- Born: Wendell Holmes Gilley August 21, 1904 Tremont, Maine, U.S.
- Died: April 24, 1983 (aged 78) Southwest Harbor, Maine, U.S.
- Occupations: Wood carver, plumber

= Wendell Gilley =

American bird watcher and artist (1904–1983)

Wendell Holmes Gilley (August 21, 1904 – April 24, 1983) was a bird watcher and artist who carved birds in wood on Mount Desert Island, Maine. He started out carving two-inch wooden birds for Abercrombie & Fitch.

== Biography ==
Gilley was born in Tremont, Maine, the son of Frank L. Gilley and Maud Gilley. He was married to Addie Lorinda Bragdon Gilley and had a son, Leonard, who was a poet and college professor.
Gilley built the Red Rooster camp in Surry, Maine, which he decorated with his own animal carvings, and had a plumbing business in Southwest Harbor, Maine. He published a book, The Art of Bird Carving (1961).
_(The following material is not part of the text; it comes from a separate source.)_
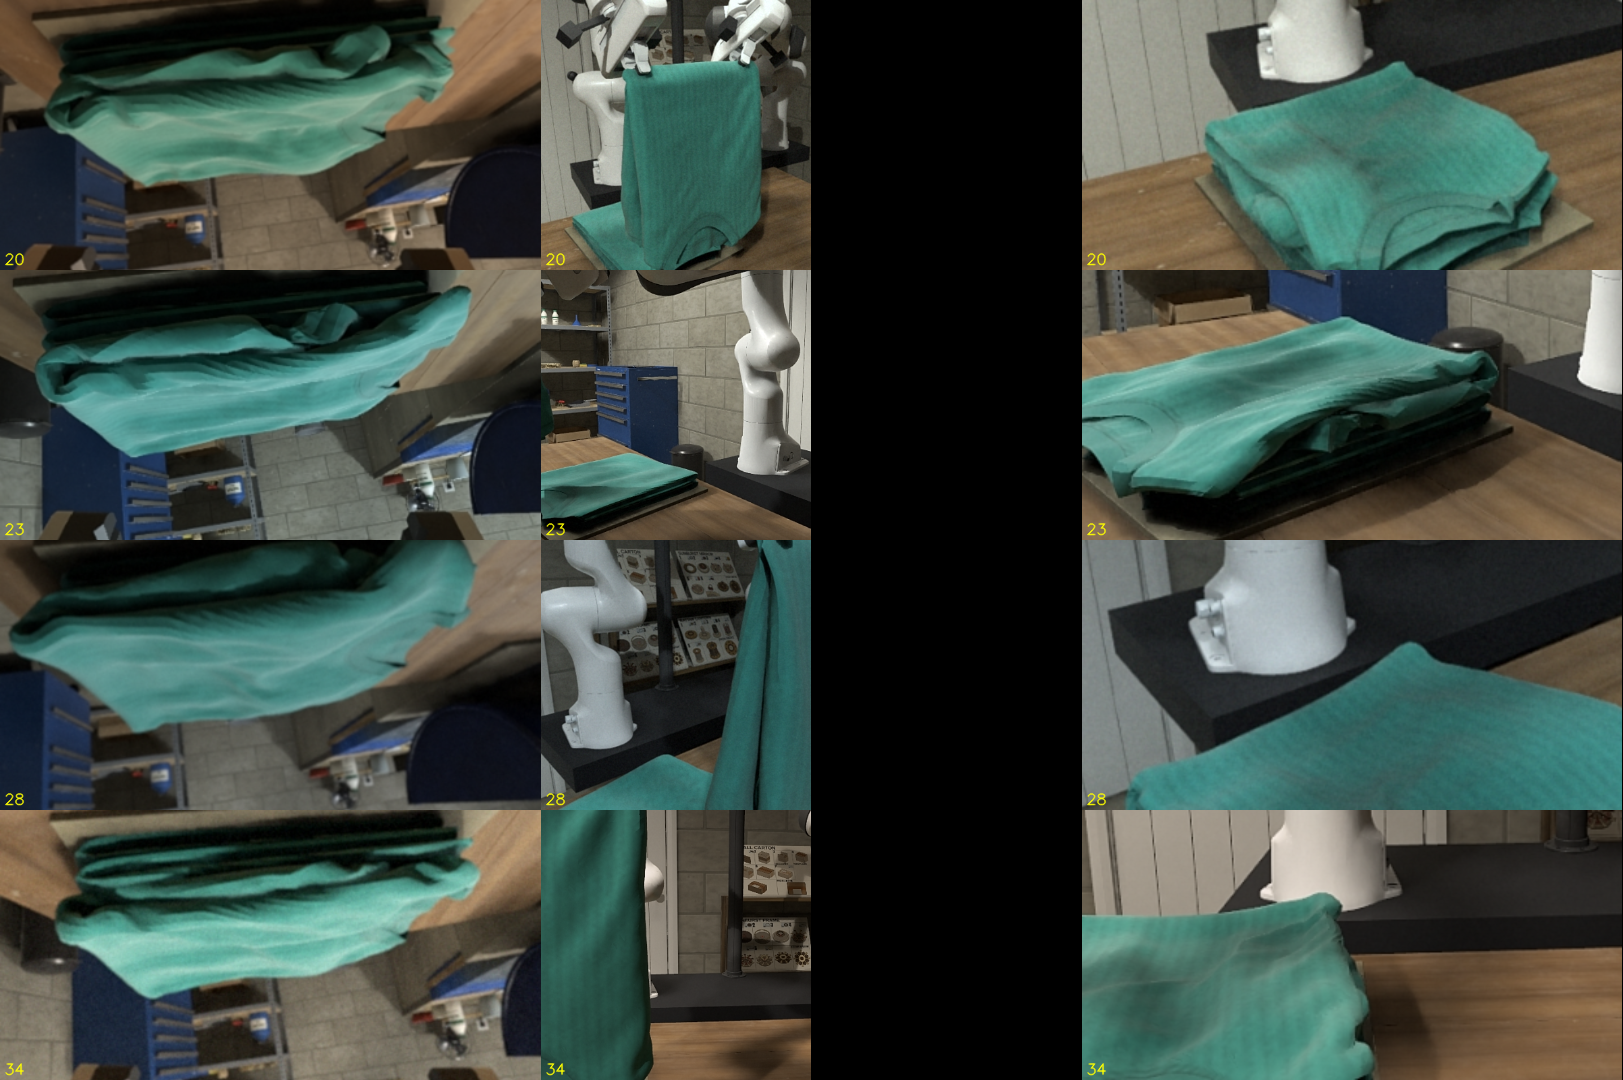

He was president of the National Wood Carvers Association. He died in 1983, in his late seventies. His cousin, Frank R. Gilley, bought the Red Rooster camp, and donated Gilley's works and tools to become a museum.

==Wendell Gilley Museum==
The Wendell Gilley Museum in Southwest Harbor, which opened in July 1981, displays hundreds of examples of Gilley's work. The museum also features works by other woodcarvers, including a collection of miniature waterfowl by the Cape Cod carver who inspired Gilley, A. Elmer Crowell.